同様に,庭(の持ち分)を持っている子供は,他人の花壇を踏み荒らすようなことはしないだろうし,ペットを飼っている子供には,動物の生命を尊重することを教えることができる。
我が子を苦労して育てたことのある人の心には,おそらく,人命を尊重する気持ちがあるであろう。わが子のことで苦労すればするほど,より強い親としての愛情が湧いてくるのである。こうした苦労を避けている親の場合,親の本能は多少とも萎縮してきて,ただ(親としての)責任感として残っているにすぎない。しかし,建設的な衝動が十分に発達している親ならば,おそらくよりいっそう子供の面倒を見ることだろう。そこで,こういう理由からしても,教育のこの面に注意を払うことは大いに望ましい。
Every author who has had uneducated housemaids knows that it is difficult (the public may wish it were impossible) to restrain their passion for lighting the fire with his manuscripts. A fellow-author, even if he were a jealous enemy, would not think of doing such a thing, because experience has taught him the value of manuscripts. Similarly the boy who has a garden will not trample on other people’s flower-beds, and the boy who has pets can be taught to respect animal life. Respect for human life is likely to exist in any one who has taken trouble over his or her own children. It is the trouble we take over our children that elicits the stronger forms of parental affection; in those who avoid this trouble the parental instinct becomes more or less atrophied, and remains only as a sense of responsibility. But parents are far more likely to take trouble over their children if their constructive impulses have been fully developed ; thus for this reason also it is very desirable to pay attention to this aspect of education.
出典: On Education, especially in early childhood, 1926, Pt. 2:Education of character, chap. 6: Constructiveness.
詳細情報:http://russell-j.com/beginner/OE06-050.HTM
[寸言]
親が子どもをうまく躾れば,自分を尊重してもらうためには他人も尊重する必要があることに気づく。

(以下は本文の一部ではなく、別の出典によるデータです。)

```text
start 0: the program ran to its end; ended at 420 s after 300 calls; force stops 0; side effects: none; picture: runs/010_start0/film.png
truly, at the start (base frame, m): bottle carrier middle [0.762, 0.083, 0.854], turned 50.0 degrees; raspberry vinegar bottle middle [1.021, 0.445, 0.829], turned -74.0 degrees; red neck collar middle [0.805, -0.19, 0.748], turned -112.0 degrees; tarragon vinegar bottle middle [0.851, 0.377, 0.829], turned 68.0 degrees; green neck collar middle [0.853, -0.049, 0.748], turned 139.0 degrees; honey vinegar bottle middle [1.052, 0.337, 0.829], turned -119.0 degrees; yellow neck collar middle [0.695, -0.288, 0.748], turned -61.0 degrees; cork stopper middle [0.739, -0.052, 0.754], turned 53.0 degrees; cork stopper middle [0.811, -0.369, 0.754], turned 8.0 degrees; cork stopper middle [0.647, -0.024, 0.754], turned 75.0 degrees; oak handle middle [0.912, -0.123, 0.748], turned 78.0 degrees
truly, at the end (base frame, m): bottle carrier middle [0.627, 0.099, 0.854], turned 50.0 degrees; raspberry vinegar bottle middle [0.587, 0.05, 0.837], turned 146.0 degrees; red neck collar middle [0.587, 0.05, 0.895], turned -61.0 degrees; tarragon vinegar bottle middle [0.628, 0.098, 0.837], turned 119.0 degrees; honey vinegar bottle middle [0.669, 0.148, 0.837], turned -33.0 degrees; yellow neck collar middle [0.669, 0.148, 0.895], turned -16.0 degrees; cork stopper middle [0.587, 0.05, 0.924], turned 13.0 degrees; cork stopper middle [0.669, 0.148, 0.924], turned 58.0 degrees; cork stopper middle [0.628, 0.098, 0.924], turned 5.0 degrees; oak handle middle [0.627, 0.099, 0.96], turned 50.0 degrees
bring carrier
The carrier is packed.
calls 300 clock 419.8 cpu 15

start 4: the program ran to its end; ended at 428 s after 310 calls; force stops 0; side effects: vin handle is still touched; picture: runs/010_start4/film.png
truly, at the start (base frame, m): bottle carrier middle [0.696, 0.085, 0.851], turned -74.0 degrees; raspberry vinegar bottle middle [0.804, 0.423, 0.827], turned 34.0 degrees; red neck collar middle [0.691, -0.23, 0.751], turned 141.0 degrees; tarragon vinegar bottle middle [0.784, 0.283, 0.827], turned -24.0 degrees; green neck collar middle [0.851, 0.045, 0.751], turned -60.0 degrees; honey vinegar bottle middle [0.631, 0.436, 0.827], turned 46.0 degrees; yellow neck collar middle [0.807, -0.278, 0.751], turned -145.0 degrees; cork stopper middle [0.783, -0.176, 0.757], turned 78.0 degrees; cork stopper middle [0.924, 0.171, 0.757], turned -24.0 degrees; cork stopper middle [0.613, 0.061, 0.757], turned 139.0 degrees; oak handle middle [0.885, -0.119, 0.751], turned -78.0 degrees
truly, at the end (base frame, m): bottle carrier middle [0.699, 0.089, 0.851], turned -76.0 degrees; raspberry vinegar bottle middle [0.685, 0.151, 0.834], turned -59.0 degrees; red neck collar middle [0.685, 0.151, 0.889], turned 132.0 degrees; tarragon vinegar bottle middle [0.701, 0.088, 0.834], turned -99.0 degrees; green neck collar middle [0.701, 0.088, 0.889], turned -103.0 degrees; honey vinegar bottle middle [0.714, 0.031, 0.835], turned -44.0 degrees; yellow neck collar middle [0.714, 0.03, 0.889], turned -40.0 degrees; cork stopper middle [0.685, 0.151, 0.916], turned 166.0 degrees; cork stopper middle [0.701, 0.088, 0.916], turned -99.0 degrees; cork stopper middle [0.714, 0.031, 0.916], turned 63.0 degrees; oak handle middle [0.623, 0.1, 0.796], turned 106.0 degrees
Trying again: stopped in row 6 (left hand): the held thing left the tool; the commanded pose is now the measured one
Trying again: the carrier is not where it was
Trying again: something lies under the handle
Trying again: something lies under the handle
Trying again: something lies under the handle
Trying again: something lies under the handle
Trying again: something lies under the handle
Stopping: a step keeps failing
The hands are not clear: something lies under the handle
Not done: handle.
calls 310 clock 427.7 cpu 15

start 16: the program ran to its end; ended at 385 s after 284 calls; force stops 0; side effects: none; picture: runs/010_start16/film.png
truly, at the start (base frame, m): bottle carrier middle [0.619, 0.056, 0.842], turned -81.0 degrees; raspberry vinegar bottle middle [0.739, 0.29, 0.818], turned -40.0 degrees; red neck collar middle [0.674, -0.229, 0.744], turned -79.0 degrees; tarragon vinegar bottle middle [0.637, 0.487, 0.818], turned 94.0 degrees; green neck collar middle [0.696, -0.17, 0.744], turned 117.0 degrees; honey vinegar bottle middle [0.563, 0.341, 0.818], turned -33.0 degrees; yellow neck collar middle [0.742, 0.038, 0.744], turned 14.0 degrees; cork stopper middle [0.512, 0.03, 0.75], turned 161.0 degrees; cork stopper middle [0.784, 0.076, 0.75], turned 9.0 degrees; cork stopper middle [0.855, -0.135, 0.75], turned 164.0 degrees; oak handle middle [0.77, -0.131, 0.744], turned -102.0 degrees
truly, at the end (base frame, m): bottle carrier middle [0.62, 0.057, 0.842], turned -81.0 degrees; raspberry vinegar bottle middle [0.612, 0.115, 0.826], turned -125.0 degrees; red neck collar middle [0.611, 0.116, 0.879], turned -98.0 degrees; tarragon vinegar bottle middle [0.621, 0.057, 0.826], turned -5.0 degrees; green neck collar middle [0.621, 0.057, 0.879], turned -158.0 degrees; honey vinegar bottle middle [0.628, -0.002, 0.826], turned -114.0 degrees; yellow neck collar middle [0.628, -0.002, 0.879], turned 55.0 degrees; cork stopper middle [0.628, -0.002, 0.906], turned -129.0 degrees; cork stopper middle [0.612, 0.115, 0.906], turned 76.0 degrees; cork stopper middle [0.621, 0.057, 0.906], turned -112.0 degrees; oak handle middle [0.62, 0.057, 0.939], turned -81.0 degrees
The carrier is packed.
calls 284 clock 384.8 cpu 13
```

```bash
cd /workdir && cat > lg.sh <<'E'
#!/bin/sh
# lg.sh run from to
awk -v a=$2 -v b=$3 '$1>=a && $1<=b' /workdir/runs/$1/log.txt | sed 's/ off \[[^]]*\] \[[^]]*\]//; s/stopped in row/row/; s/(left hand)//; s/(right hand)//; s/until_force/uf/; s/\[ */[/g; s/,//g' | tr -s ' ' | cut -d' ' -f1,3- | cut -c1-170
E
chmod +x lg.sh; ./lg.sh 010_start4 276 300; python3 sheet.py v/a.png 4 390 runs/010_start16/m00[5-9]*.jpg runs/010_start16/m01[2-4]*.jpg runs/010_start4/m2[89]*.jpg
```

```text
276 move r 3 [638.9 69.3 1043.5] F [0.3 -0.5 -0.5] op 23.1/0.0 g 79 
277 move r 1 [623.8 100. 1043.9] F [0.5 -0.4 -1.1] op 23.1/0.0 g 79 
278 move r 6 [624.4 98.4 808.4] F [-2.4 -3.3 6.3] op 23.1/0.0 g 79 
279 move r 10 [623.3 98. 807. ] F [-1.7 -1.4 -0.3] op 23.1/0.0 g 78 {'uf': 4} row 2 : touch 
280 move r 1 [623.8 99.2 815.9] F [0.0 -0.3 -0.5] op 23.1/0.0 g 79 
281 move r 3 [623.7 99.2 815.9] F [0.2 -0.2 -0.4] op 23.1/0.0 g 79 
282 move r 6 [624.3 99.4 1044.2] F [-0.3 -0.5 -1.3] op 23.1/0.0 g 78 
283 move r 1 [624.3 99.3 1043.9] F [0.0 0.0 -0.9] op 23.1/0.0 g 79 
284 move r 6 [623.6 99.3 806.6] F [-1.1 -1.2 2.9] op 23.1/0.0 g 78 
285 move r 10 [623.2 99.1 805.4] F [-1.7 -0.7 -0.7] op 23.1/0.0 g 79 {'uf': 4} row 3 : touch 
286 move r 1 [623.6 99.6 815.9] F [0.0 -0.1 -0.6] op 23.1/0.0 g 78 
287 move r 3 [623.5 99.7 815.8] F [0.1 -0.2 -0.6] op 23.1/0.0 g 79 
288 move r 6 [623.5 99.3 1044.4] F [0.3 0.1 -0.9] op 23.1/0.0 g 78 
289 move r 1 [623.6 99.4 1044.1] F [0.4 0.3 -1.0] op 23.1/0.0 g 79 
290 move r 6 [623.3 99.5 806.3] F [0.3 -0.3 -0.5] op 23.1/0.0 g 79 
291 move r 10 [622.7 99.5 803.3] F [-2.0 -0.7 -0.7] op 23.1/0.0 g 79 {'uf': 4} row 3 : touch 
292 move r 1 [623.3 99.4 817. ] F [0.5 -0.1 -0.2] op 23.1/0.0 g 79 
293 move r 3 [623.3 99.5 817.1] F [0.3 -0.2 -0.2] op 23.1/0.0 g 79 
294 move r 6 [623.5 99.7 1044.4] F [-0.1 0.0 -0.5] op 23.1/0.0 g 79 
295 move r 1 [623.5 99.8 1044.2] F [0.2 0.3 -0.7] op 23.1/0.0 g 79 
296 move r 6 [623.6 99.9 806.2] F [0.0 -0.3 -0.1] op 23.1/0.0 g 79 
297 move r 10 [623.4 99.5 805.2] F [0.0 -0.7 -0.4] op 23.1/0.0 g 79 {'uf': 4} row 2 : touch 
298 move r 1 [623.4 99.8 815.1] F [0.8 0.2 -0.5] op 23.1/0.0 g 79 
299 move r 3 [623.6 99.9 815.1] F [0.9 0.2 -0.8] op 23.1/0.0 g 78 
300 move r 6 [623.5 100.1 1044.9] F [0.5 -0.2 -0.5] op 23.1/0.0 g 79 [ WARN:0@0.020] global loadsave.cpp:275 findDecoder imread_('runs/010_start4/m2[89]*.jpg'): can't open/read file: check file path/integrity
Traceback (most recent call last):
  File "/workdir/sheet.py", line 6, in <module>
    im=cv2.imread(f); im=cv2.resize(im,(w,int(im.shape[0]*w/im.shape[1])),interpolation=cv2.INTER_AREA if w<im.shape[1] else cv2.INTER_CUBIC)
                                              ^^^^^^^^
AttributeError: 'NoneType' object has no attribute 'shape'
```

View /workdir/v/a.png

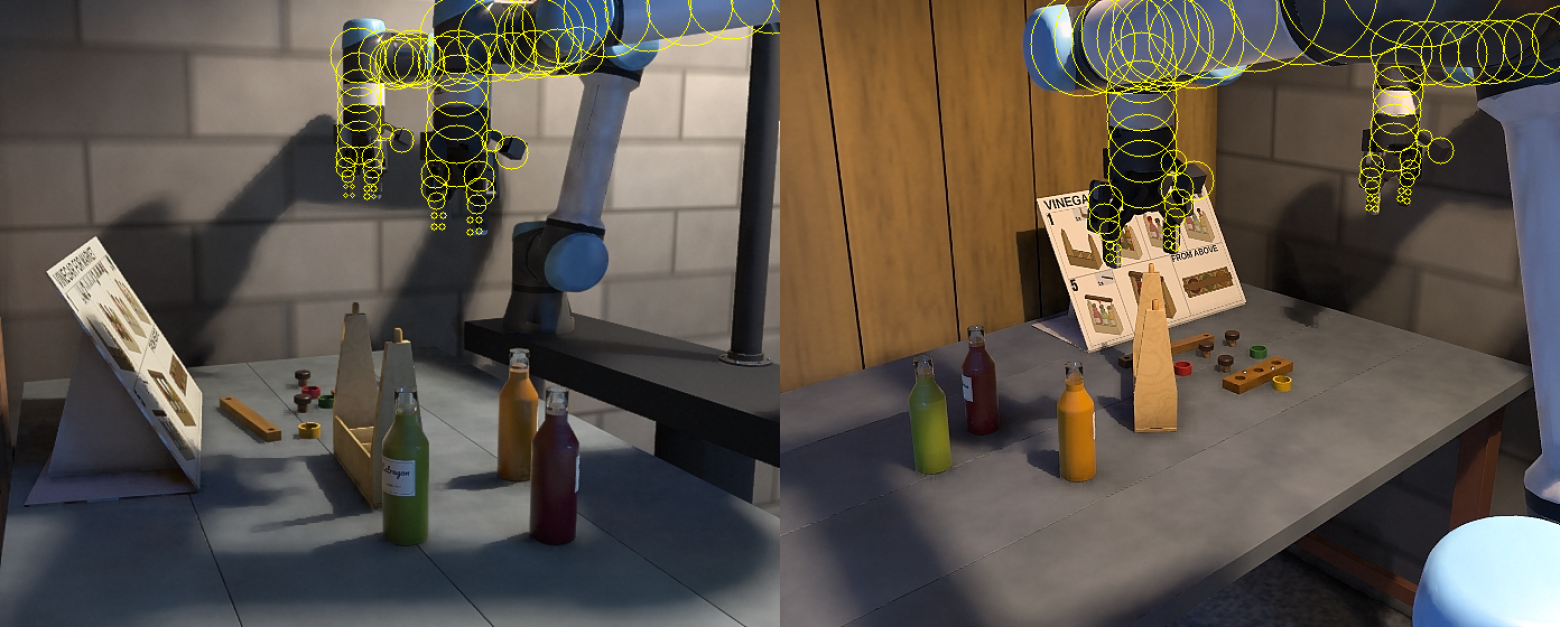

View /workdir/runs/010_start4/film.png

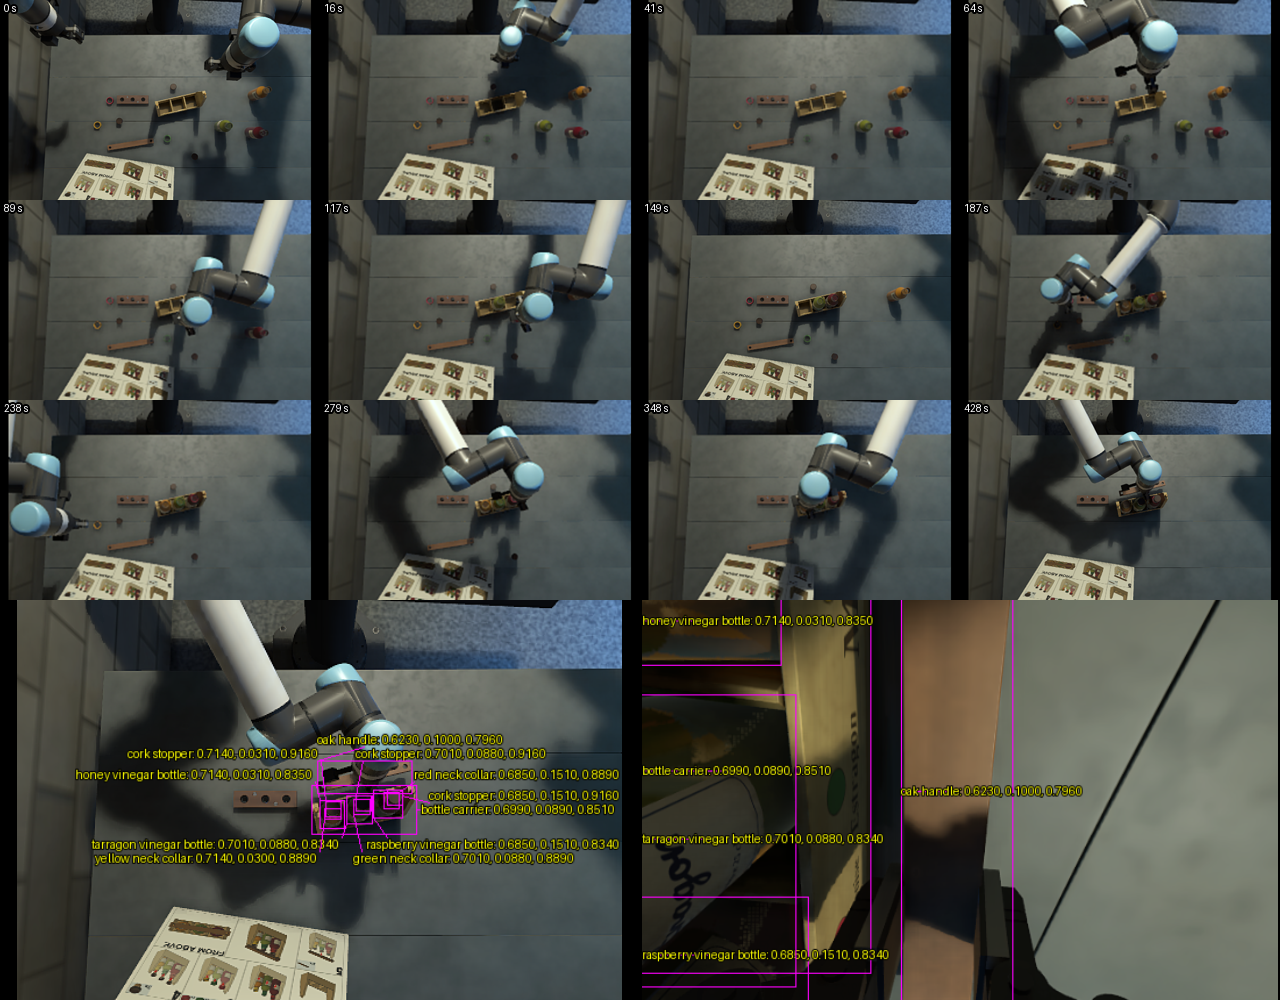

しかし、我儘ほうだいに育つとその必要がないので他人を尊重する気持ちが育たない。
安倍総理はおじいちゃん(故・岸総理)に甘やかされて育ったので、同じ二世や三世議員(特に麻生総理のようにおじいちゃんのいる政治家)の気持ちはよくわかるが、一般庶民の気持ちなど、頭で理解しようとしても実感できないので、すぐに忘れてしまい(=健忘症)、180度考えを変えても「新しい判断」(or「新しい決断」)をしたと言えば、それで世間で通ると思っている。それを許している国民も馬鹿だが・・・。